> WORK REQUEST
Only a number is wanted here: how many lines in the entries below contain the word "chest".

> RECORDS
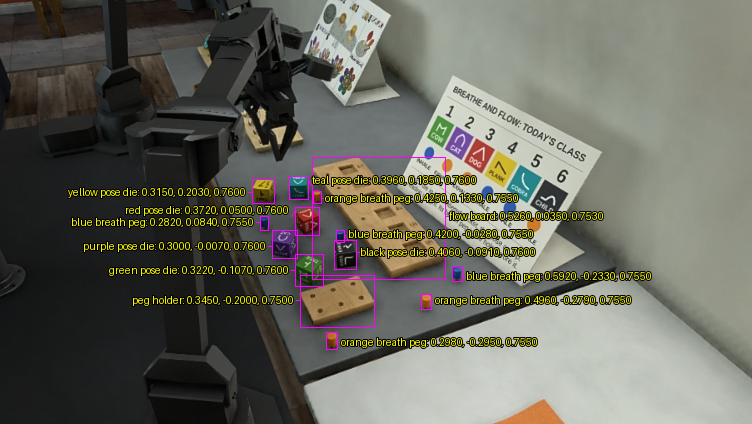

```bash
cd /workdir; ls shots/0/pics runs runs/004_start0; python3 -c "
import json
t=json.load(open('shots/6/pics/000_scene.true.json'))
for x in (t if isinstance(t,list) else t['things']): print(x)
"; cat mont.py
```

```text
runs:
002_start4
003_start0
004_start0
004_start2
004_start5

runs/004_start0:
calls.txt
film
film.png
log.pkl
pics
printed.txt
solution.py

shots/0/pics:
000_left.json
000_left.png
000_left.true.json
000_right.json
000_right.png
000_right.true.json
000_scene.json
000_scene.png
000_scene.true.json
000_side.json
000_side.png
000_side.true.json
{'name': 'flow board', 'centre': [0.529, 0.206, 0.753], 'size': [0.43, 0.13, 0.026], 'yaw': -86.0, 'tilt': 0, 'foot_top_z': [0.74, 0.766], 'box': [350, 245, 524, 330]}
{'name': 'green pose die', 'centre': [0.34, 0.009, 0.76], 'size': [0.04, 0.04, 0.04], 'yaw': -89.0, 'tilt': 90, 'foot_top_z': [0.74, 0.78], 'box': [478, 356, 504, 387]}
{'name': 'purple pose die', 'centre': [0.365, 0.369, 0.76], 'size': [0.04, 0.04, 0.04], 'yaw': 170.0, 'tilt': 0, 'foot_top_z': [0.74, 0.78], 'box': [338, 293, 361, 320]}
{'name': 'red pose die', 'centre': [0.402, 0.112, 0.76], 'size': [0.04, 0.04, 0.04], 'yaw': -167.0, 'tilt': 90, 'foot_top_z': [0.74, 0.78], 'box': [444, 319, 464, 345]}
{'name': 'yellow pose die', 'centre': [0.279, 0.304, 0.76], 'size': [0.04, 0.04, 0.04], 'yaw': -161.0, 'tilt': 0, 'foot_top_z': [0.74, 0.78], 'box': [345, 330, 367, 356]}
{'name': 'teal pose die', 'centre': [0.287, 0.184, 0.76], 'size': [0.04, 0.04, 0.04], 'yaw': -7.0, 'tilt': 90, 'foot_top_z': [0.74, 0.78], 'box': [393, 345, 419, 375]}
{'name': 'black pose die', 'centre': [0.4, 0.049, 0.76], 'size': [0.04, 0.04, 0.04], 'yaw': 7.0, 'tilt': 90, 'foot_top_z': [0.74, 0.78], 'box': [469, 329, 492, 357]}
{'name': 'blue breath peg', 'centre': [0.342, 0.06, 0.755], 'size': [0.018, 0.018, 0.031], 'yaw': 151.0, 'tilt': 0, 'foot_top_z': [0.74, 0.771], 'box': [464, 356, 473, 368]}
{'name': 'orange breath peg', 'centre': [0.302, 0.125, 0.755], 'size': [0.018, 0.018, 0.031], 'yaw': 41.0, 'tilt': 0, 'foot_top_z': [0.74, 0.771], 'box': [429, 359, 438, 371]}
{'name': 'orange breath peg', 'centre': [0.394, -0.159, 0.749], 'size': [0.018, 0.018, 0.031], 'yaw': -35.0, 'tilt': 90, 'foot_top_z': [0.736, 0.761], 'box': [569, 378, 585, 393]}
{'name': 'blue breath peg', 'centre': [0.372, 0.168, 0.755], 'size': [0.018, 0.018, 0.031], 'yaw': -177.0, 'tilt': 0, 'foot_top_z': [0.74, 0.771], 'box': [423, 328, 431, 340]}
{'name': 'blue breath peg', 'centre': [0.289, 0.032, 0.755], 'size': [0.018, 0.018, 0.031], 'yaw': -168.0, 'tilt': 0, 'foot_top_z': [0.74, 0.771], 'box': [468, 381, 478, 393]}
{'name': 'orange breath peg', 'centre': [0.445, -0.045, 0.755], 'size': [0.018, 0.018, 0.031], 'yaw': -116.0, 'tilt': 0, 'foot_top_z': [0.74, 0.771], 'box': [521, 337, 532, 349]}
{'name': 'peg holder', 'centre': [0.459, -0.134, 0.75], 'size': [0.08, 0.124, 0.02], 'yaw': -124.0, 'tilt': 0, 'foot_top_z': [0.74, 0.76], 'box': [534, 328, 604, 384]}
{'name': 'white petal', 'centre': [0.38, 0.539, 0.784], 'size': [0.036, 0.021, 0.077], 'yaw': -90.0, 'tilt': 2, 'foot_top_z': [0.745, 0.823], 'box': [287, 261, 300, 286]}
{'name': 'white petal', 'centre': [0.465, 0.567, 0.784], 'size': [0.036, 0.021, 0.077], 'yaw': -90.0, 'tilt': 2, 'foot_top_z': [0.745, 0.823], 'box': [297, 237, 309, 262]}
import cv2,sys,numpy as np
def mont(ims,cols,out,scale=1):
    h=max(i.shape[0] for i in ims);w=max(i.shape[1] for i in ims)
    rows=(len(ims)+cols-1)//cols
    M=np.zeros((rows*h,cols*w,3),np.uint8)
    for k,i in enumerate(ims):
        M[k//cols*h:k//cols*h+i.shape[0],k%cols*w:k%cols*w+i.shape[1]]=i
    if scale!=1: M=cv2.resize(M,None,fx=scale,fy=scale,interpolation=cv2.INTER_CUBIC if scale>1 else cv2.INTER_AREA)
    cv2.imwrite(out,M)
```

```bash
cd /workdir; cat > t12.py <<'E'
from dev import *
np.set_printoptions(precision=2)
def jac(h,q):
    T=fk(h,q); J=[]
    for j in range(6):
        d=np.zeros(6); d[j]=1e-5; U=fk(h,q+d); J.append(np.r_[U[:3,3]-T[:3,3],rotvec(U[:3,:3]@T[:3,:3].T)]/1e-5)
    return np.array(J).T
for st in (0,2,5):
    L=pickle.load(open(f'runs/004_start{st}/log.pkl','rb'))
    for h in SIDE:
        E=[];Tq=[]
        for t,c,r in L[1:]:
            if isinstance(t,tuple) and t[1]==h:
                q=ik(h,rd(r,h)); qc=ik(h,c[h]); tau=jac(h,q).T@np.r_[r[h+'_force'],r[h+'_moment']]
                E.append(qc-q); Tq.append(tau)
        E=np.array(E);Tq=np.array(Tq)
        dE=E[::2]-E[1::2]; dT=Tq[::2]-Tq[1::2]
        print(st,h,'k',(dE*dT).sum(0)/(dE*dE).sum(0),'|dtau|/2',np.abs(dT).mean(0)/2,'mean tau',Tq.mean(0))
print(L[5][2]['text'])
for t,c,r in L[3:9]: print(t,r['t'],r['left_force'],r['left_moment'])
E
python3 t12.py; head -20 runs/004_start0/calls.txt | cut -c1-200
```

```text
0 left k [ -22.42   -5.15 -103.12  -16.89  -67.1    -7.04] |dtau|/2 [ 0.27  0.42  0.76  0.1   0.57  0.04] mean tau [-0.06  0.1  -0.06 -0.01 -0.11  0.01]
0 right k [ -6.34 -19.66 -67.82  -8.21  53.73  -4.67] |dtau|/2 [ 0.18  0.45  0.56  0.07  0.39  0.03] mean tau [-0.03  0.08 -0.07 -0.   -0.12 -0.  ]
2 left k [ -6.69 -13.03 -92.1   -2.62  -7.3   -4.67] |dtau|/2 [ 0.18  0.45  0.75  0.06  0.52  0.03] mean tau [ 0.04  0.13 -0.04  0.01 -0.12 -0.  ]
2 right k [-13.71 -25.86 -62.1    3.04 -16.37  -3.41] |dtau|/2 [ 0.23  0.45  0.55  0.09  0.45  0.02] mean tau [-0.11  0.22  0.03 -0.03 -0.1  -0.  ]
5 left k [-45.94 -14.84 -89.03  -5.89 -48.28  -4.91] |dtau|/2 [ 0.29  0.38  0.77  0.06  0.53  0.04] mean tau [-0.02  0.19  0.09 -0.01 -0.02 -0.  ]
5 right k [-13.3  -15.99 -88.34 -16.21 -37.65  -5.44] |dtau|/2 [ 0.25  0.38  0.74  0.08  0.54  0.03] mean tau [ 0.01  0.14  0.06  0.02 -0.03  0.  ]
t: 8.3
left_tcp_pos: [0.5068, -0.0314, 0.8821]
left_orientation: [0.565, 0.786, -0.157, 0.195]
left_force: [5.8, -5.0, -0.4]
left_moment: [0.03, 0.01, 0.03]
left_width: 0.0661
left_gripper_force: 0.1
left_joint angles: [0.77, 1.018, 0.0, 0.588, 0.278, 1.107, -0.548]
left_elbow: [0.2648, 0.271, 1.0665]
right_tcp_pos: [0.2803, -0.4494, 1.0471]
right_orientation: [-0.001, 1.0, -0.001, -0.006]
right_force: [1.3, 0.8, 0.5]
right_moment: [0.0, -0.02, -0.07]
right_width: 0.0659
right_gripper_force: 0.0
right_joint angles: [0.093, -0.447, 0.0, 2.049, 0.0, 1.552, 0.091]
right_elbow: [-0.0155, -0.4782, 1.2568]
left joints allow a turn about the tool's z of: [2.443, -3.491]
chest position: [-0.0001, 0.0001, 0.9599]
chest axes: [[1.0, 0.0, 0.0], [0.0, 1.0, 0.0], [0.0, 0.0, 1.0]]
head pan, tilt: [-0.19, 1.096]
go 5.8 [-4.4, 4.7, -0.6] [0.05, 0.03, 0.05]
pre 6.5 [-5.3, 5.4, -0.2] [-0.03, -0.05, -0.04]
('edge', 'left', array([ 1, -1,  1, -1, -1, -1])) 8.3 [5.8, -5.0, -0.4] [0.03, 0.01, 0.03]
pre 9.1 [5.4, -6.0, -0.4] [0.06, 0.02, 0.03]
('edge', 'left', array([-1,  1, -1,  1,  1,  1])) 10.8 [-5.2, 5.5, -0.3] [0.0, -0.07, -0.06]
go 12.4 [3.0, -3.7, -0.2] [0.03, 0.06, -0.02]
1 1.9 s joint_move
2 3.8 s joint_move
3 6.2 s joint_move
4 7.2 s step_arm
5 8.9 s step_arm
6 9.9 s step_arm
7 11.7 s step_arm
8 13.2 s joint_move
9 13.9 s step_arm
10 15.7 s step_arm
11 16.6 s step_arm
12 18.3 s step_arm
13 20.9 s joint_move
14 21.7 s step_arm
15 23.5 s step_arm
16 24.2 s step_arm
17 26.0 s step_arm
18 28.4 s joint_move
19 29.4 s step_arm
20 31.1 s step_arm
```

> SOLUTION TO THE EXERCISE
2